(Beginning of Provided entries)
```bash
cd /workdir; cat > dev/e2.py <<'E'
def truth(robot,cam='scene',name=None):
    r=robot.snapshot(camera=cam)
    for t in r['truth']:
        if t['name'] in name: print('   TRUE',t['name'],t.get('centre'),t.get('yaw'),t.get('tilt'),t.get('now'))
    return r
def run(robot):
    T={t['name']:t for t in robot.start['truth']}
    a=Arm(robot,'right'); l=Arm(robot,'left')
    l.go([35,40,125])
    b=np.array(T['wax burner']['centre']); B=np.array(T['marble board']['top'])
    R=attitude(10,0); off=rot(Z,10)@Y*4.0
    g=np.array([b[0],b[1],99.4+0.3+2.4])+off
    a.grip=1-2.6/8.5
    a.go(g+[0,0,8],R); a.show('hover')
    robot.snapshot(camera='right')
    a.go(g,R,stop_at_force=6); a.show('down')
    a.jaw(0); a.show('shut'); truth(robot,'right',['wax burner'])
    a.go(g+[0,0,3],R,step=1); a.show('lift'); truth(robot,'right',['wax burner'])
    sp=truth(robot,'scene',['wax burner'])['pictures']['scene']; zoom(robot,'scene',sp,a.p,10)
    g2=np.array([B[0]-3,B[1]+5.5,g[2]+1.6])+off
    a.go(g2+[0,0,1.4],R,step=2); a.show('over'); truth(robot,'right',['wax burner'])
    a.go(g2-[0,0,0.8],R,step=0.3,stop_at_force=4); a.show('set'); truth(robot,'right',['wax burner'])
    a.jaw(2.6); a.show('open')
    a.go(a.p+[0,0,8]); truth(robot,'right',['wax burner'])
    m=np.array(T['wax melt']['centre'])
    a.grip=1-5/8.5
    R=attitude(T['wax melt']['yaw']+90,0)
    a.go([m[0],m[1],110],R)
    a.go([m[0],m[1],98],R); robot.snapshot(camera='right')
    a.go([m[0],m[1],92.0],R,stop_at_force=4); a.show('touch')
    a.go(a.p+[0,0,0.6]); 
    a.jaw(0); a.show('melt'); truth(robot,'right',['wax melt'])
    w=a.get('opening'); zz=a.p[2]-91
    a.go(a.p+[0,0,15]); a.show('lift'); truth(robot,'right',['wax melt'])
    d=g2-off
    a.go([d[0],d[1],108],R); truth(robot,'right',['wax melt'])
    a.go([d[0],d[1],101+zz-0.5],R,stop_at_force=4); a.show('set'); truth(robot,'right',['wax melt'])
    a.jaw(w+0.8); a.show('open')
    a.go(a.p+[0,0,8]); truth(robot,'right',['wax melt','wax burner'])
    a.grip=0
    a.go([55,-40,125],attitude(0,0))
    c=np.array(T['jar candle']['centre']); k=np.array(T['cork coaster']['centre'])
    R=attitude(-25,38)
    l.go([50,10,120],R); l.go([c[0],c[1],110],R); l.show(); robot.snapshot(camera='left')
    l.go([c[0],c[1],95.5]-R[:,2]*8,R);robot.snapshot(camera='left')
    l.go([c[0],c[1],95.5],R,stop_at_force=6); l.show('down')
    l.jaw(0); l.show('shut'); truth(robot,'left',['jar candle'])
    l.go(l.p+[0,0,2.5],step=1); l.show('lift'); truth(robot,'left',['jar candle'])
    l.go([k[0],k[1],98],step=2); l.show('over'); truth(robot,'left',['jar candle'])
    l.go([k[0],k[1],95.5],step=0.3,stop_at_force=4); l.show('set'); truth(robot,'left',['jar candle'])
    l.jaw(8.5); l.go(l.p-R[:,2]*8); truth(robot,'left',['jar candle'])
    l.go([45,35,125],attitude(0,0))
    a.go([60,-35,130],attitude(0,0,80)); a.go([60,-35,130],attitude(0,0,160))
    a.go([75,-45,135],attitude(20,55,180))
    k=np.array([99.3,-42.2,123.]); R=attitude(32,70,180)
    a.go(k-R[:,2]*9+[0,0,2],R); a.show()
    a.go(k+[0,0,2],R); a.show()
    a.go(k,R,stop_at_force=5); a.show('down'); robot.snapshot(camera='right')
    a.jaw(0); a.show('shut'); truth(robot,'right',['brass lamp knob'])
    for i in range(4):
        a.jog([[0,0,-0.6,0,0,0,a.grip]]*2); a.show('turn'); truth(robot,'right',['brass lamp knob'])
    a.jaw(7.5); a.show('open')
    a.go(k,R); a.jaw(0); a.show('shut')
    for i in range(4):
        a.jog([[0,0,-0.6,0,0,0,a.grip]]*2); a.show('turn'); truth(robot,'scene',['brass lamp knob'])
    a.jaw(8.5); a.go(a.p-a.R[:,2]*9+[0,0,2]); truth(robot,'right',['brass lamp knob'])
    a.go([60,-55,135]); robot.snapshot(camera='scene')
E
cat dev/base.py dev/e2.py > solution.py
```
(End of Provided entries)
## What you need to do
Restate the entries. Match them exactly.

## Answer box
```bash
cd /workdir; cat > dev/e2.py <<'E'
def truth(robot,cam='scene',name=None):
    r=robot.snapshot(camera=cam)
    for t in r['truth']:
        if t['name'] in name: print('   TRUE',t['name'],t.get('centre'),t.get('yaw'),t.get('tilt'),t.get('now'))
    return r
def run(robot):
    T={t['name']:t for t in robot.start['truth']}
    a=Arm(robot,'right'); l=Arm(robot,'left')
    l.go([35,40,125])
    b=np.array(T['wax burner']['centre']); B=np.array(T['marble board']['top'])
    R=attitude(10,0); off=rot(Z,10)@Y*4.0
    g=np.array([b[0],b[1],99.4+0.3+2.4])+off
    a.grip=1-2.6/8.5
    a.go(g+[0,0,8],R); a.show('hover')
    robot.snapshot(camera='right')
    a.go(g,R,stop_at_force=6); a.show('down')
    a.jaw(0); a.show('shut'); truth(robot,'right',['wax burner'])
    a.go(g+[0,0,3],R,step=1); a.show('lift'); truth(robot,'right',['wax burner'])
    sp=truth(robot,'scene',['wax burner'])['pictures']['scene']; zoom(robot,'scene',sp,a.p,10)
    g2=np.array([B[0]-3,B[1]+5.5,g[2]+1.6])+off
    a.go(g2+[0,0,1.4],R,step=2); a.show('over'); truth(robot,'right',['wax burner'])
    a.go(g2-[0,0,0.8],R,step=0.3,stop_at_force=4); a.show('set'); truth(robot,'right',['wax burner'])
    a.jaw(2.6); a.show('open')
    a.go(a.p+[0,0,8]); truth(robot,'right',['wax burner'])
    m=np.array(T['wax melt']['centre'])
    a.grip=1-5/8.5
    R=attitude(T['wax melt']['yaw']+90,0)
    a.go([m[0],m[1],110],R)
    a.go([m[0],m[1],98],R); robot.snapshot(camera='right')
    a.go([m[0],m[1],92.0],R,stop_at_force=4); a.show('touch')
    a.go(a.p+[0,0,0.6]); 
    a.jaw(0); a.show('melt'); truth(robot,'right',['wax melt'])
    w=a.get('opening'); zz=a.p[2]-91
    a.go(a.p+[0,0,15]); a.show('lift'); truth(robot,'right',['wax melt'])
    d=g2-off
    a.go([d[0],d[1],108],R); truth(robot,'right',['wax melt'])
    a.go([d[0],d[1],101+zz-0.5],R,stop_at_force=4); a.show('set'); truth(robot,'right',['wax melt'])
    a.jaw(w+0.8); a.show('open')
    a.go(a.p+[0,0,8]); truth(robot,'right',['wax melt','wax burner'])
    a.grip=0
    a.go([55,-40,125],attitude(0,0))
    c=np.array(T['jar candle']['centre']); k=np.array(T['cork coaster']['centre'])
    R=attitude(-25,38)
    l.go([50,10,120],R); l.go([c[0],c[1],110],R); l.show(); robot.snapshot(camera='left')
    l.go([c[0],c[1],95.5]-R[:,2]*8,R);robot.snapshot(camera='left')
    l.go([c[0],c[1],95.5],R,stop_at_force=6); l.show('down')
    l.jaw(0); l.show('shut'); truth(robot,'left',['jar candle'])
    l.go(l.p+[0,0,2.5],step=1); l.show('lift'); truth(robot,'left',['jar candle'])
    l.go([k[0],k[1],98],step=2); l.show('over'); truth(robot,'left',['jar candle'])
    l.go([k[0],k[1],95.5],step=0.3,stop_at_force=4); l.show('set'); truth(robot,'left',['jar candle'])
    l.jaw(8.5); l.go(l.p-R[:,2]*8); truth(robot,'left',['jar candle'])
    l.go([45,35,125],attitude(0,0))
    a.go([60,-35,130],attitude(0,0,80)); a.go([60,-35,130],attitude(0,0,160))
    a.go([75,-45,135],attitude(20,55,180))
    k=np.array([99.3,-42.2,123.]); R=attitude(32,70,180)
    a.go(k-R[:,2]*9+[0,0,2],R); a.show()
    a.go(k+[0,0,2],R); a.show()
    a.go(k,R,stop_at_force=5); a.show('down'); robot.snapshot(camera='right')
    a.jaw(0); a.show('shut'); truth(robot,'right',['brass lamp knob'])
    for i in range(4):
        a.jog([[0,0,-0.6,0,0,0,a.grip]]*2); a.show('turn'); truth(robot,'right',['brass lamp knob'])
    a.jaw(7.5); a.show('open')
    a.go(k,R); a.jaw(0); a.show('shut')
    for i in range(4):
        a.jog([[0,0,-0.6,0,0,0,a.grip]]*2); a.show('turn'); truth(robot,'scene',['brass lamp knob'])
    a.jaw(8.5); a.go(a.p-a.R[:,2]*9+[0,0,2]); truth(robot,'right',['brass lamp knob'])
    a.go([60,-55,135]); robot.snapshot(camera='scene')
E
cat dev/base.py dev/e2.py > solution.py
```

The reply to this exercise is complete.